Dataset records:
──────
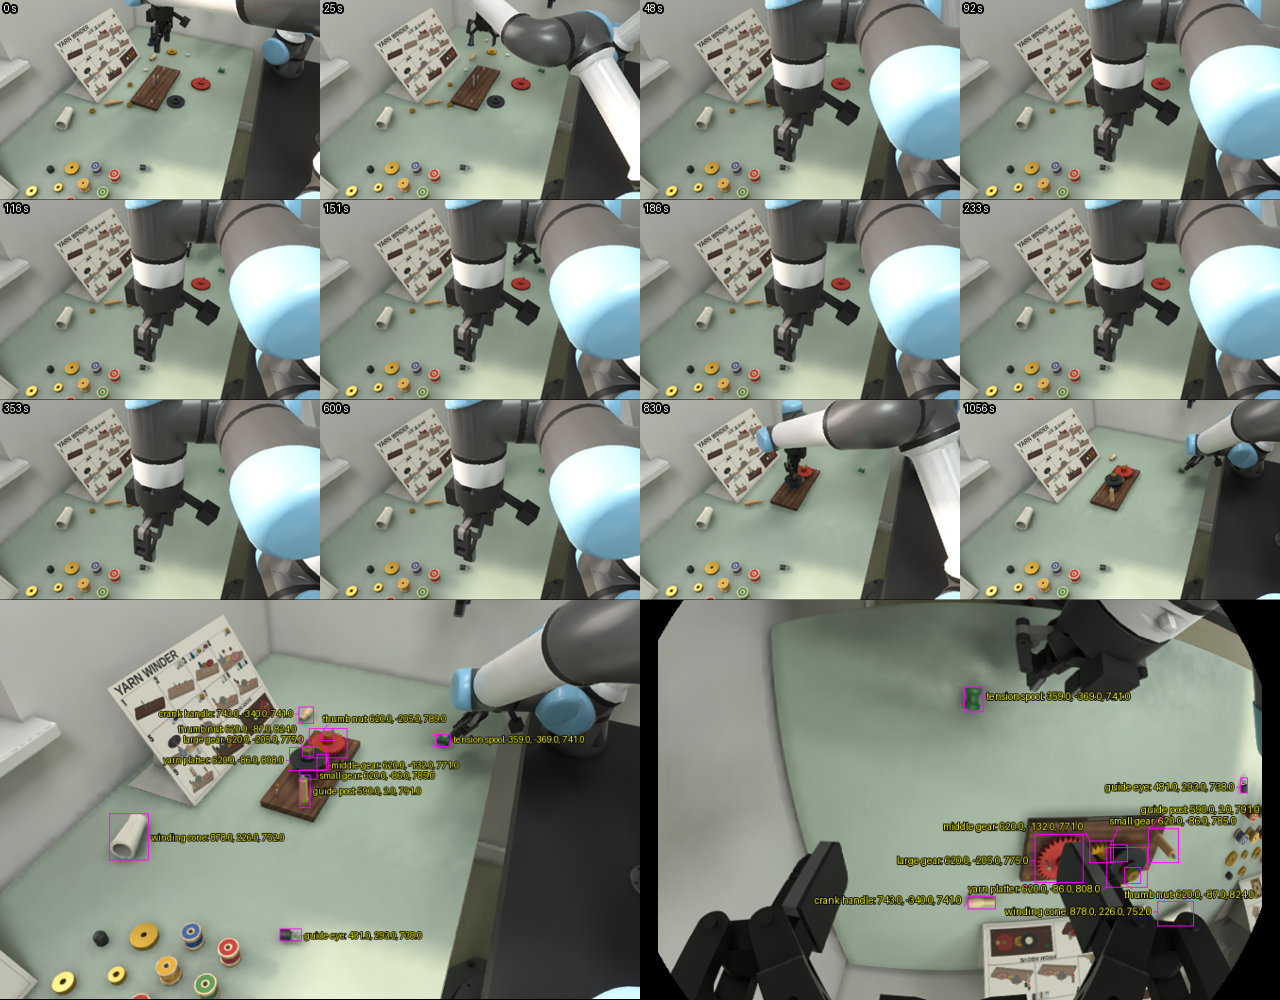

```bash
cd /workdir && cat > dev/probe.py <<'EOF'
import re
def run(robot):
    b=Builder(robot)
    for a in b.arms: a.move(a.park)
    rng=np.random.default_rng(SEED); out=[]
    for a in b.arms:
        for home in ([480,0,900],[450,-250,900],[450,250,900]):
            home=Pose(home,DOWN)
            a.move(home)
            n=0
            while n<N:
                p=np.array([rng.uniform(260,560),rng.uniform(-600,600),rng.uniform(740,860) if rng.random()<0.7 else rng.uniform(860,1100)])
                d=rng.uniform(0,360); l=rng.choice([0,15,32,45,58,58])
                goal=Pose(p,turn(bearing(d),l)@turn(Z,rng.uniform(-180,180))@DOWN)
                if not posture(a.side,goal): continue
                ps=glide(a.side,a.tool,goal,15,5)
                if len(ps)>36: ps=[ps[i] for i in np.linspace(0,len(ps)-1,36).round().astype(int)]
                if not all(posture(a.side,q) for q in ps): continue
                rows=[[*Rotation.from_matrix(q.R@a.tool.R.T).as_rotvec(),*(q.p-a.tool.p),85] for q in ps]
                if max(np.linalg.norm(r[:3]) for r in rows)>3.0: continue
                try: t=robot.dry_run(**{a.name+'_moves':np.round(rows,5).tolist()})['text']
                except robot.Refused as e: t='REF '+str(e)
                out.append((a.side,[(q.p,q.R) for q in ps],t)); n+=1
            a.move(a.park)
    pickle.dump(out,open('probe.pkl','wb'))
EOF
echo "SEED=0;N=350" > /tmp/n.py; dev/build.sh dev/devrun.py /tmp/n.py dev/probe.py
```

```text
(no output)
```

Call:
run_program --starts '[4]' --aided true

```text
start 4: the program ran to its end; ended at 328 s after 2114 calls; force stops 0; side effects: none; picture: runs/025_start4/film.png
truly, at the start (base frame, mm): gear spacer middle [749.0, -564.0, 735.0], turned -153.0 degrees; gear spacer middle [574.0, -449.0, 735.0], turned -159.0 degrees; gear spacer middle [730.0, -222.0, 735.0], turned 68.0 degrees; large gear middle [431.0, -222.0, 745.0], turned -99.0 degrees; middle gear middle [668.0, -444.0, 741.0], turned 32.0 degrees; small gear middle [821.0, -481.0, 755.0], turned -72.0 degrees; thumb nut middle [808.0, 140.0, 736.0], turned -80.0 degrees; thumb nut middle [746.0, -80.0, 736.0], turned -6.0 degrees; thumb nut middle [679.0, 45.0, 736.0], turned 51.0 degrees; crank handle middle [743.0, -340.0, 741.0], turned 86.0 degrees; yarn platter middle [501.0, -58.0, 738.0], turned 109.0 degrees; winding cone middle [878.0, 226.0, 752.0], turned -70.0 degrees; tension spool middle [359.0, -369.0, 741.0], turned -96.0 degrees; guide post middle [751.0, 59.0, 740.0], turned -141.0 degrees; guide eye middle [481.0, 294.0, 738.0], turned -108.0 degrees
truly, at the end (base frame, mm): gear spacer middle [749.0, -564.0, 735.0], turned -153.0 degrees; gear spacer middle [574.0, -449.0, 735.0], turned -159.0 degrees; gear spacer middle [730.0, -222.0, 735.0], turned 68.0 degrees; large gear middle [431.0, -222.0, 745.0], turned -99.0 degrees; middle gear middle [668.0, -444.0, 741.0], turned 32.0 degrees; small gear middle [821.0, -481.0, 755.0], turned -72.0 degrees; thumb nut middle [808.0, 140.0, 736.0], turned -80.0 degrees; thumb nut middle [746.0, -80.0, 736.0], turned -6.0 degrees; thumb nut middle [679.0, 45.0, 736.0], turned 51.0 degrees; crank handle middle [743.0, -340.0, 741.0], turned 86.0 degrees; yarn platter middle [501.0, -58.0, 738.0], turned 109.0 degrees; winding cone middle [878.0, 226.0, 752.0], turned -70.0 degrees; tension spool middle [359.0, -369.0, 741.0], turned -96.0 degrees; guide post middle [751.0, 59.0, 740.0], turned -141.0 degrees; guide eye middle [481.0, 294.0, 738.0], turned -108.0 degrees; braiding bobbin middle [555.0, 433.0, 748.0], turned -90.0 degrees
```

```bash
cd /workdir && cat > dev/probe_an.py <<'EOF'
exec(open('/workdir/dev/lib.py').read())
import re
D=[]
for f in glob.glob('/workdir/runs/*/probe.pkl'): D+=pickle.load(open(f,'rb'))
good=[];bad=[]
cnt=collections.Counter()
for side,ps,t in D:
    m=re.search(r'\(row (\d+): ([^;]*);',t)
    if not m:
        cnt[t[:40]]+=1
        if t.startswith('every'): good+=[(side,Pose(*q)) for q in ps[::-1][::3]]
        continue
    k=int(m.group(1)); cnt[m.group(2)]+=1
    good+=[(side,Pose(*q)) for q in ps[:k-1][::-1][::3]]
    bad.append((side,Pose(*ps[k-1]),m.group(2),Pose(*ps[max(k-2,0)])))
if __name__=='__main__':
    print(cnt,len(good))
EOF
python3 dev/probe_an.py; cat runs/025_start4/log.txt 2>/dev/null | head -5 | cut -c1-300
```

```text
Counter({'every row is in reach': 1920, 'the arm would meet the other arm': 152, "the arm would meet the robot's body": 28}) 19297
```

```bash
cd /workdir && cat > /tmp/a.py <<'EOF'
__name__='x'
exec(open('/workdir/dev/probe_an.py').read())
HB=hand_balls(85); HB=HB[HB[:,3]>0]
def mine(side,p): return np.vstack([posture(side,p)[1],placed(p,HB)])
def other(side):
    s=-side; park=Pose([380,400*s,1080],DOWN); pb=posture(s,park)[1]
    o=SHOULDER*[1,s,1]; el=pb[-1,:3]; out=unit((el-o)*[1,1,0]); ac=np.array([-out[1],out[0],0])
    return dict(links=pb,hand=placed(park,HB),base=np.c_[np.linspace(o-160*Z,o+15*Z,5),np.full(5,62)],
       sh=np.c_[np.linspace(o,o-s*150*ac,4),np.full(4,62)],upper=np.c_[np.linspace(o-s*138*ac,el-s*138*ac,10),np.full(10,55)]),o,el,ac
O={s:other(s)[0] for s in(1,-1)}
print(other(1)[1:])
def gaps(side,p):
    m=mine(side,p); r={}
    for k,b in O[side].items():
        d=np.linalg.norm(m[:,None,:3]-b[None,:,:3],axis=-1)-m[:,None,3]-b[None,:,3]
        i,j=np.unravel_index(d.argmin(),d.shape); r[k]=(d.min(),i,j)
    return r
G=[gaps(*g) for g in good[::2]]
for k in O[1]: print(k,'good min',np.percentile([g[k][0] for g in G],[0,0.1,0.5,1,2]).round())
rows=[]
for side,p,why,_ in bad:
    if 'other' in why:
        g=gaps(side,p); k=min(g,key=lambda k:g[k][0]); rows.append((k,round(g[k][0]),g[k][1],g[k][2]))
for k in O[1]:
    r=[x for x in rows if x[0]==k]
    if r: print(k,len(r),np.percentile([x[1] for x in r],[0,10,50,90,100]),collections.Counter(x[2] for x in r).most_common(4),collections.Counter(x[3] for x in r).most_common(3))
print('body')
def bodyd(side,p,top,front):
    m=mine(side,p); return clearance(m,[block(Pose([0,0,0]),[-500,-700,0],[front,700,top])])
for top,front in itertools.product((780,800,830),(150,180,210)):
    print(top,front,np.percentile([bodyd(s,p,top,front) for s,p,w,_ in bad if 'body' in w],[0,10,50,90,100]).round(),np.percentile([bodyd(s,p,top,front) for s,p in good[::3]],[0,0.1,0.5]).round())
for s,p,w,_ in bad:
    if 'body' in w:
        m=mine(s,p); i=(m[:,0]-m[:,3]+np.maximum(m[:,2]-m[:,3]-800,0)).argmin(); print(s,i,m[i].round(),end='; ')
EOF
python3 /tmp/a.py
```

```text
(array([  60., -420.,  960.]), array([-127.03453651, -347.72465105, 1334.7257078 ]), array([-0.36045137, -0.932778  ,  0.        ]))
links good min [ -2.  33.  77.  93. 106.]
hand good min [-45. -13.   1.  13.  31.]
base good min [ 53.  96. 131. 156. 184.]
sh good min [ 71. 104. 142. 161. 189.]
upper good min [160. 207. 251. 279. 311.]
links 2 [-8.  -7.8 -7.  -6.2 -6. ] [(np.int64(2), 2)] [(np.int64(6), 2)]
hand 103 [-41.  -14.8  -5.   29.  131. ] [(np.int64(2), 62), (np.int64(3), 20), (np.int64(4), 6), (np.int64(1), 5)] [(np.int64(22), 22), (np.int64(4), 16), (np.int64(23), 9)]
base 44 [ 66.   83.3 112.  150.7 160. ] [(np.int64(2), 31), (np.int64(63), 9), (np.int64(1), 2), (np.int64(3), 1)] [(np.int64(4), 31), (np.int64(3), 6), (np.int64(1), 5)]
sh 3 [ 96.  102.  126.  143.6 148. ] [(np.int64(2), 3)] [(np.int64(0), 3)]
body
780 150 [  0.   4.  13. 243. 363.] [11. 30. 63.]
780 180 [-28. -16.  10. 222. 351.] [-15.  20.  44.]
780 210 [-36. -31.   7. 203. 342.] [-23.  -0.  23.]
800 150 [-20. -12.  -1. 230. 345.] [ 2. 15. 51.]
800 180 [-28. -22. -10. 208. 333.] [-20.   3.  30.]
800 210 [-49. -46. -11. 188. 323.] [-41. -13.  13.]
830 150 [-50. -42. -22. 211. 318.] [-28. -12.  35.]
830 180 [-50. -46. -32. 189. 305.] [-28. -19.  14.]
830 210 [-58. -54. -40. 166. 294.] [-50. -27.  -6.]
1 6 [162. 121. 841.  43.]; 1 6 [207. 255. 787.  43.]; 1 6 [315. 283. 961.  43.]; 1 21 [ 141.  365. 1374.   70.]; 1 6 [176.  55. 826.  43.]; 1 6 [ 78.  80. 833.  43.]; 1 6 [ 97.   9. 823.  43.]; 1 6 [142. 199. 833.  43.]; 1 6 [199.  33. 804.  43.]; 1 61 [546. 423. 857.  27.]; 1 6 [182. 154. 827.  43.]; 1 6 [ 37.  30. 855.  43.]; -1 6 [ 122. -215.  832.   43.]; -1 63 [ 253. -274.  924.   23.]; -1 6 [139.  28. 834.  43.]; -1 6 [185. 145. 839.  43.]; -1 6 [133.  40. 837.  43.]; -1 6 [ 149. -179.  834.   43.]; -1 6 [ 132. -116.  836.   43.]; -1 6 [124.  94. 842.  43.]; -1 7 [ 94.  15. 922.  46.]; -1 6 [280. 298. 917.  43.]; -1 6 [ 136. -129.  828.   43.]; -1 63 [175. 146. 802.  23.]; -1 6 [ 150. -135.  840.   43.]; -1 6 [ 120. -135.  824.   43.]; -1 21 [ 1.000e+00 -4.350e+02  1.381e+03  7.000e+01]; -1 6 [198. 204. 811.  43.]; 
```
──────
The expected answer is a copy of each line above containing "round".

                if len(ps)>36: ps=[ps[i] for i in np.linspace(0,len(ps)-1,36).round().astype(int)]
                try: t=robot.dry_run(**{a.name+'_moves':np.round(rows,5).tolist()})['text']
for k in O[1]: print(k,'good min',np.percentile([g[k][0] for g in G],[0,0.1,0.5,1,2]).round())
        g=gaps(side,p); k=min(g,key=lambda k:g[k][0]); rows.append((k,round(g[k][0]),g[k][1],g[k][2]))
    print(top,front,np.percentile([bodyd(s,p,top,front) for s,p,w,_ in bad if 'body' in w],[0,10,50,90,100]).round(),np.percentile([bodyd(s,p,top,front) for s,p in good[::3]],[0,0.1,0.5]).round())
        m=mine(s,p); i=(m[:,0]-m[:,3]+np.maximum(m[:,2]-m[:,3]-800,0)).argmin(); print(s,i,m[i].round(),end='; ')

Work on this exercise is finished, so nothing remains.